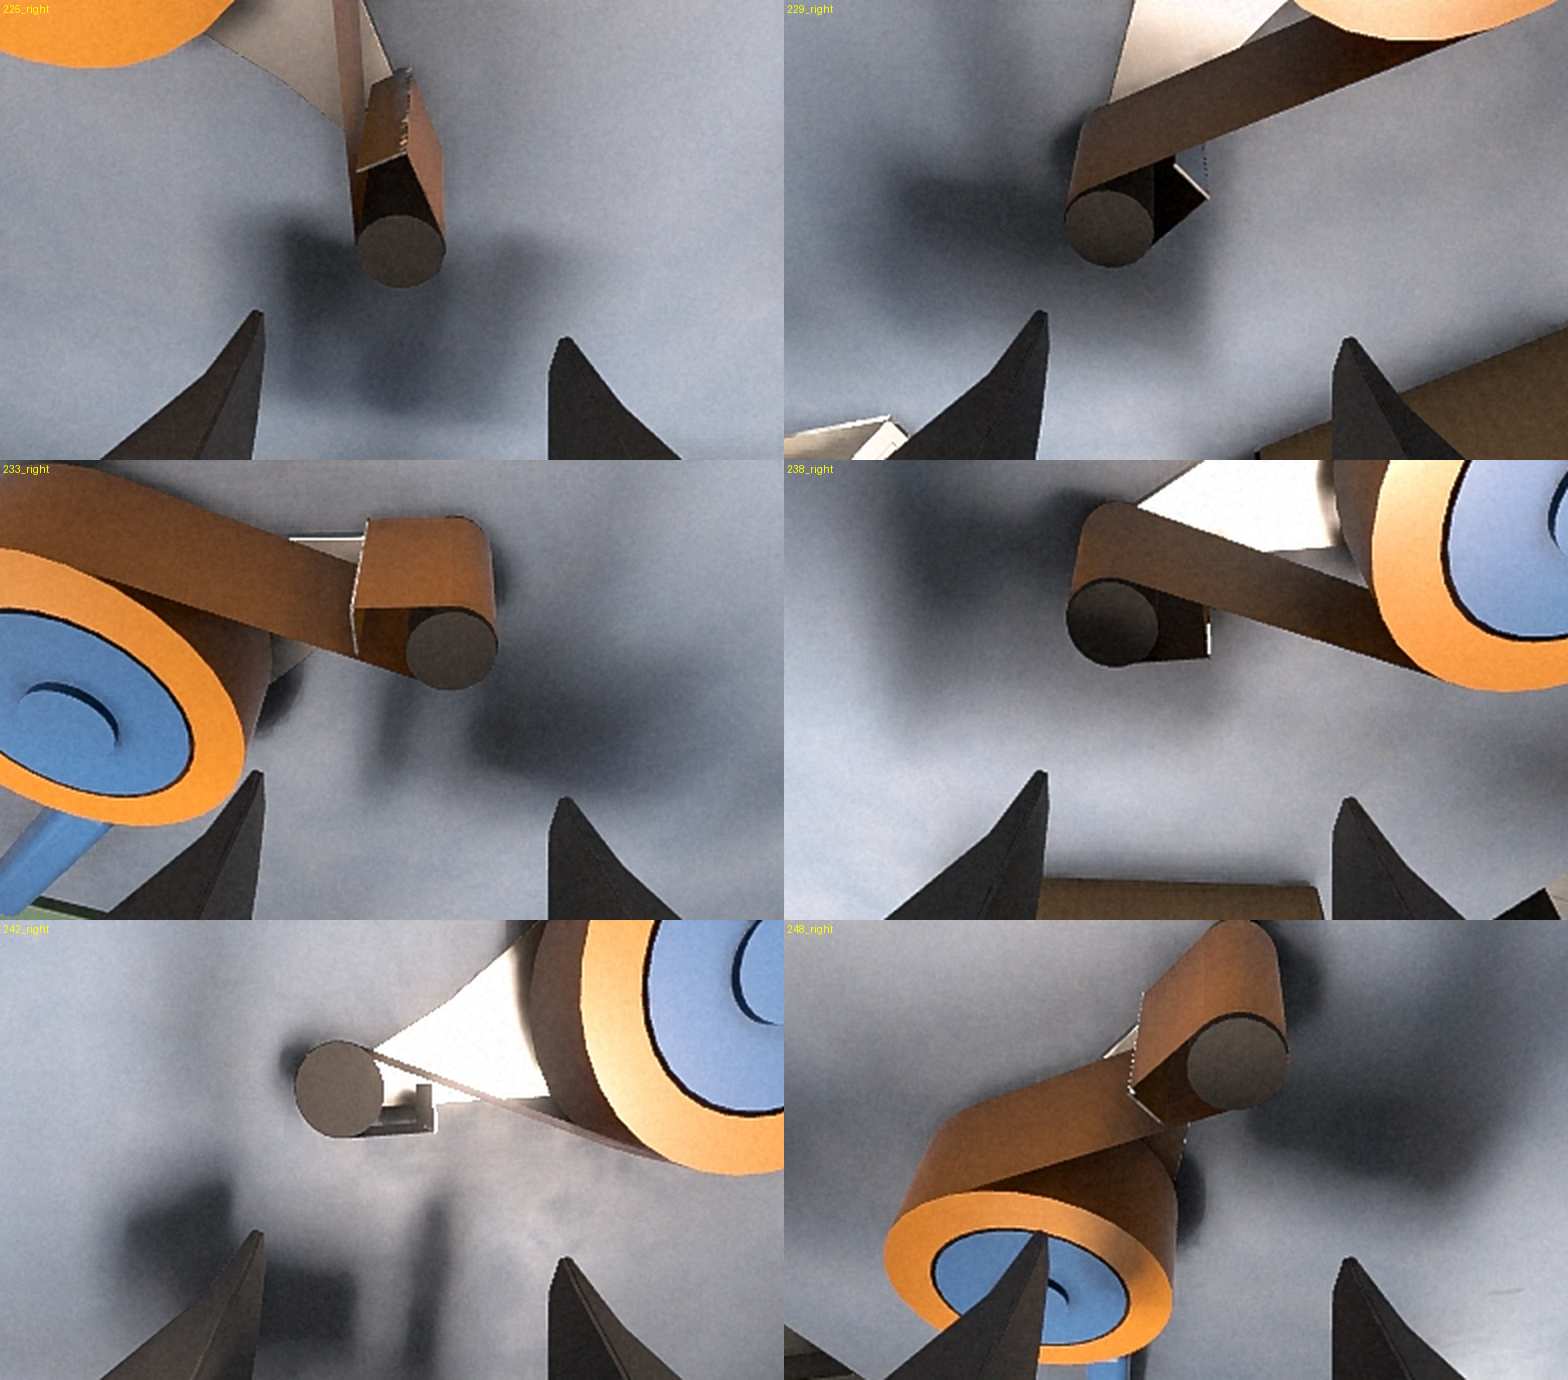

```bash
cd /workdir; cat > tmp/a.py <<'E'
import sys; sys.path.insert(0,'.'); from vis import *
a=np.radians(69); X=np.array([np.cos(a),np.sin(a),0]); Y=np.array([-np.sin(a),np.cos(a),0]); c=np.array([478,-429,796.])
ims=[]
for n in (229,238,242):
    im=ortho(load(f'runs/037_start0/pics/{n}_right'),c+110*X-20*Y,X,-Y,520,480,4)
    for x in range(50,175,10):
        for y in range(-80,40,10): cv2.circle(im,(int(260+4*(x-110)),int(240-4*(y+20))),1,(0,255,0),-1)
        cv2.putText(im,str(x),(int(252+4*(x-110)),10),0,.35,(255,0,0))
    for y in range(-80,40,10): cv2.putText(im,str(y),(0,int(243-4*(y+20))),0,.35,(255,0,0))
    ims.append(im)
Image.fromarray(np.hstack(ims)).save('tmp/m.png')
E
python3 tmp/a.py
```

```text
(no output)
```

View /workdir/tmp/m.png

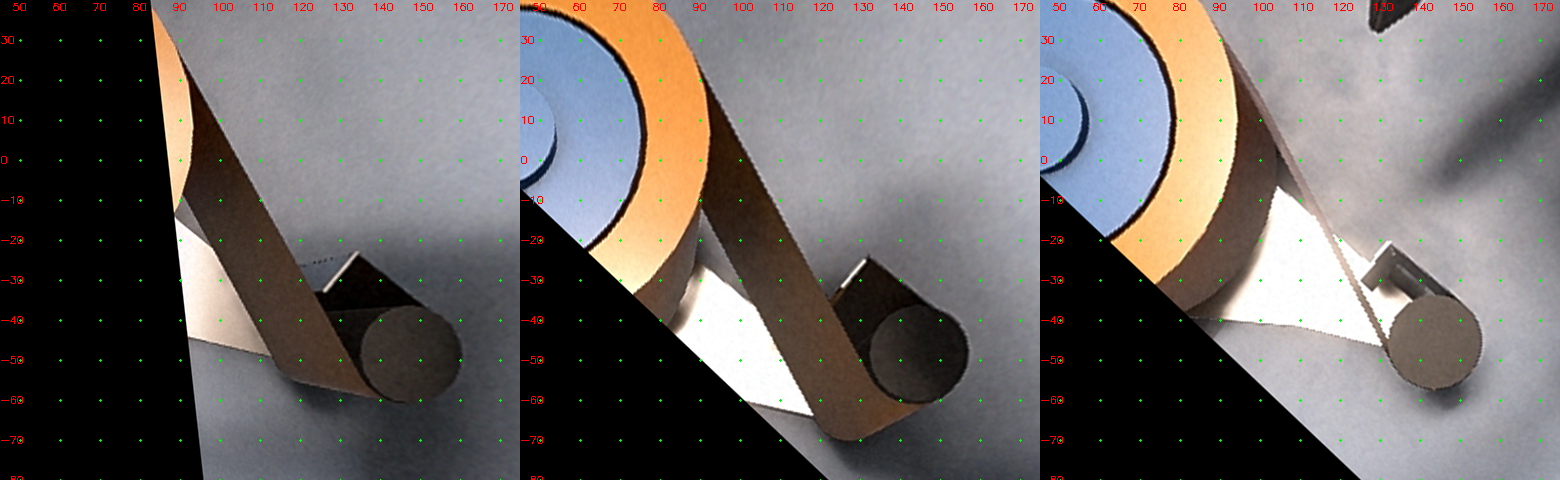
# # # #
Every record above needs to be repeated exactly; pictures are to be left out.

```bash
cd /workdir; cat > tmp/a.py <<'E'
import sys; sys.path.insert(0,'.'); from vis import *
a=np.radians(69); X=np.array([np.cos(a),np.sin(a),0]); Y=np.array([-np.sin(a),np.cos(a),0]); c=np.array([478,-429,796.])
ims=[]
for n in (229,238,242):
    im=ortho(load(f'runs/037_start0/pics/{n}_right'),c+110*X-20*Y,X,-Y,520,480,4)
    for x in range(50,175,10):
        for y in range(-80,40,10): cv2.circle(im,(int(260+4*(x-110)),int(240-4*(y+20))),1,(0,255,0),-1)
        cv2.putText(im,str(x),(int(252+4*(x-110)),10),0,.35,(255,0,0))
    for y in range(-80,40,10): cv2.putText(im,str(y),(0,int(243-4*(y+20))),0,.35,(255,0,0))
    ims.append(im)
Image.fromarray(np.hstack(ims)).save('tmp/m.png')
E
python3 tmp/a.py
```

```text
(no output)
```

View /workdir/tmp/m.png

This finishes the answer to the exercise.